I ran out of whisky in week three, and have been depleting my wine collection at an alarming rate.
One of the big positives of the lockdown is that I have been able to wean my 85-year-old mother, a smoker for decades, down to a dozen cigarettes a day. That’s a huge saving — but I can’t claim to be pursuing health benefits.
My dear mom (touch wood) has not had as much as the sniffles in the past 10 years. I fear if she stopped smoking her system would be rendered dangerously vulnerable. That’s what happened to her mother, when doctors thought it wise for her to quit the habit in her 80s.
The prospect of my mother going cold turkey scares the living sheet out of me. When jittery she’s prone to start narrating detailed episodes from her childhood — usually involving a diabolical friend called Winifred and savage games of “Blik-kakies” (please don’t ask!) in the hallowed convent grounds.

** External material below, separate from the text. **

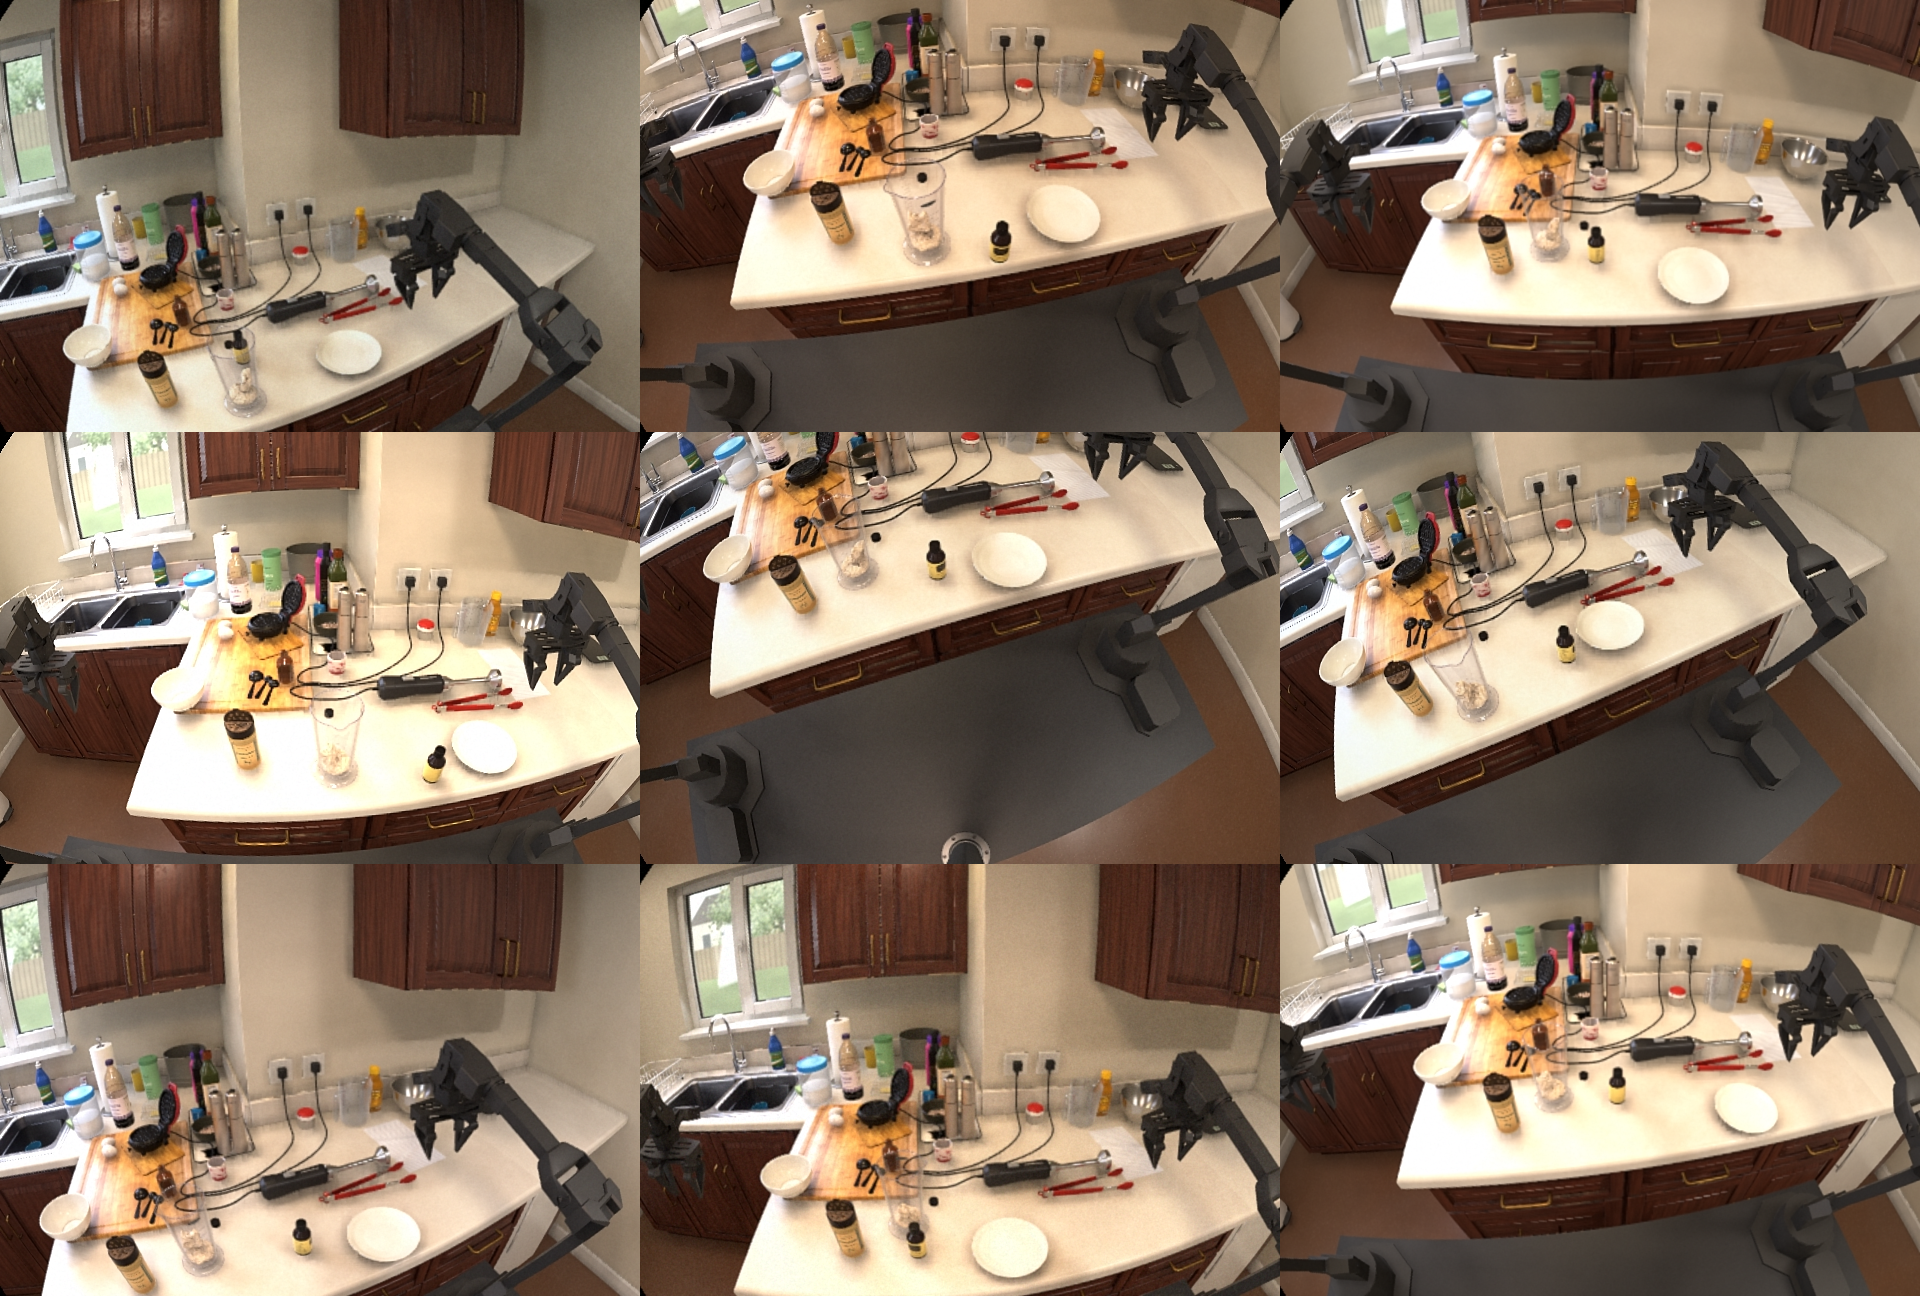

Consequently I made a considerable investment in a serious stash of cigarettes before lockdown. Turns out, it’s been one of the best investments
I’ve ever made. My Sunday-night audit showed there were still three unopened cartons of Dunhill. These cartons, if I remember correctly, would have cost between R380 and R400 each.
Social media suggests a pack of 20 cigarettes now fetches between R85 and R100, and is likely to increase to R150 as the ciggie ban smoulders on. So this inventory holds a black market value of R4,500, almost enough to clear my bar tab at the Fish Hoek Tennis Club.
Of course, my mother’s not kicking the habit, and I have to pray I can make three cartons last for another two months (at least). Perhaps I should cut the cigarettes with rooibos tea? It’s probably unpatriotic to ponder whether a wilful stifling of the economy — and effectively criminalising one of the nation’s great pastimes — might trigger a damaging divestment by pushing a market leader like British American Tobacco out of SA?
Where there’s smoke
I’m not buying the story about political connections to illicit cigarette pedlars. But a more sinister thought would be a state-controlled cigarette manufacturing entity.
Far-fetched? Maybe I’ve bingewatched too many dystopian miniseries and movies for my own good.
Starting to watch the Trotsky series was probably not the best idea either. That said, my investment manifesto (involving the purchase of quality local stocks at bombed-out prices) has not exactly taken its own great leap forward. In this regard, one of my regular correspondents got to deliver a timely “Told you so”.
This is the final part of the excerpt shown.